Download or read book Knowledge, Space, Economy written by John Bryson and published by Routledge. This book was released on 2002-01-04 with total page 352 pages. Available in PDF, EPUB and Kindle. Book excerpt: We are now living through a period of knowledge capitalism in which, as Castells put it, 'the action of knowledge upon knowledge is the main source of productivity.' In the face of such transformation, the economic, social and institutional contours of contemporary capitalism are being reshaped. At the heart of this world are an emergent set of economies, regions, institutions and peoples central of the flows and translations of knowledge. This book provides an interdisciplinary review of the triad of knowledge, space, economy on entering the twenty-first century. Drawing on a variety of disciplinary backgrounds, the first part of the book comprises a set of statements by leading authors on the role of knowledge in capitalism. Thereafter, the remaining two parts of the book explore the landscape of knowledge capitalism through a series of analyses of knowledge in action within a range of economic, political and cultural contexts. Bringing together a set of authors from across the social sciences, this book provides both a major theoretical statement on understanding the economic world and an empirical exemplification of the power of knowledge in shaping the spaces and places of today's society.
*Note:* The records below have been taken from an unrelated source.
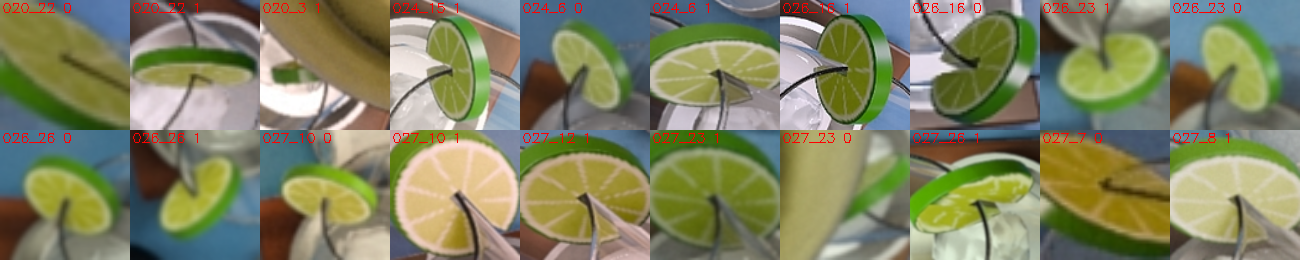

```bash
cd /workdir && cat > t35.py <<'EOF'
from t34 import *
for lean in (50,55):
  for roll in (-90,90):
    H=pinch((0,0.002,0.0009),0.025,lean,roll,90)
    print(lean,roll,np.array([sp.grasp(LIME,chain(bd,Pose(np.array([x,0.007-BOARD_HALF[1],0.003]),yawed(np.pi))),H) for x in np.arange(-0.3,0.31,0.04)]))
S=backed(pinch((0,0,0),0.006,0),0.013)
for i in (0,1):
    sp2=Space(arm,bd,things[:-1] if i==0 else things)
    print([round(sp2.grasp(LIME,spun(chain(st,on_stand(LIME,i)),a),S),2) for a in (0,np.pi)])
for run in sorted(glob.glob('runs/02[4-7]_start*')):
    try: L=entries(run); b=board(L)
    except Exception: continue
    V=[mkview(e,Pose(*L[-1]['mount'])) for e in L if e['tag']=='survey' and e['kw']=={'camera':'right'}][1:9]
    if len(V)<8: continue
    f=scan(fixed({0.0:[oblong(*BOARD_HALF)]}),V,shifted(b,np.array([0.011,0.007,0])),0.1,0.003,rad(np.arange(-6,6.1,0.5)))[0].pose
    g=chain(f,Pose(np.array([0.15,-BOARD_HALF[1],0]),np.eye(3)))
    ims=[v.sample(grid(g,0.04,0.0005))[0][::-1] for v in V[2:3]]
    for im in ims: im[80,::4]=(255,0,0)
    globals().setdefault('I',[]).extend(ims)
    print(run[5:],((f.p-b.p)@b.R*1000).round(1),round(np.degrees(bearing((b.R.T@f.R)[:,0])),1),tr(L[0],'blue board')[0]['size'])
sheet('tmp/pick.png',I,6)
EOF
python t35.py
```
Handbook of Cultural Geography

Handbook of Cultural Geography
Author :
Publisher : SAGE
Total Pages : 612
Release :
ISBN-10 : 076196925X
ISBN-13 : 9780761969259
Rating : 4/5 (5X Downloads)

Book Synopsis Handbook of Cultural Geography by : Kay Anderson

Download or read book Handbook of Cultural Geography written by Kay Anderson and published by SAGE. This book was released on 2003 with total page 612 pages. Available in PDF, EPUB and Kindle. Book excerpt: "The editors of this genuinely brilliant book seem to dare the reader to argue with them from the first page... I would encourage everyone interested in cultural geography, or in the cultural turn within a whole set of human geogrphies, to do likewise." --ANNALS OF THE ASSOCIATION OF AMERICAN GEOGRAPHERS "A richly plural and impassioned re-presentation of cultural geography that eschews everything in the way of boundary drawing and fixity. A re-visioning of the field as "a set of engagements with the world," it contains a vibrant atlas of ever shifting possibilities. Throbbing with commitment, and un-disciplined in the most positive sense of that term, it is exactly what a handbook ought to be." --Professor Allan Pred Department of Geography, University of California at Berkeley Ten sections, with a detailed editorial introduction, the Handbook of Cultural Geography presents a comprehensive statement of the relation between the cultural imagination and the geographical imagination. Emphasising the intellectual diversity of the discipline, the Handbook is a textured overview that presents a state-of-the-art assessment of the key questions informing cultural geography, while also looking at resonances between cultural geography and other disciplines.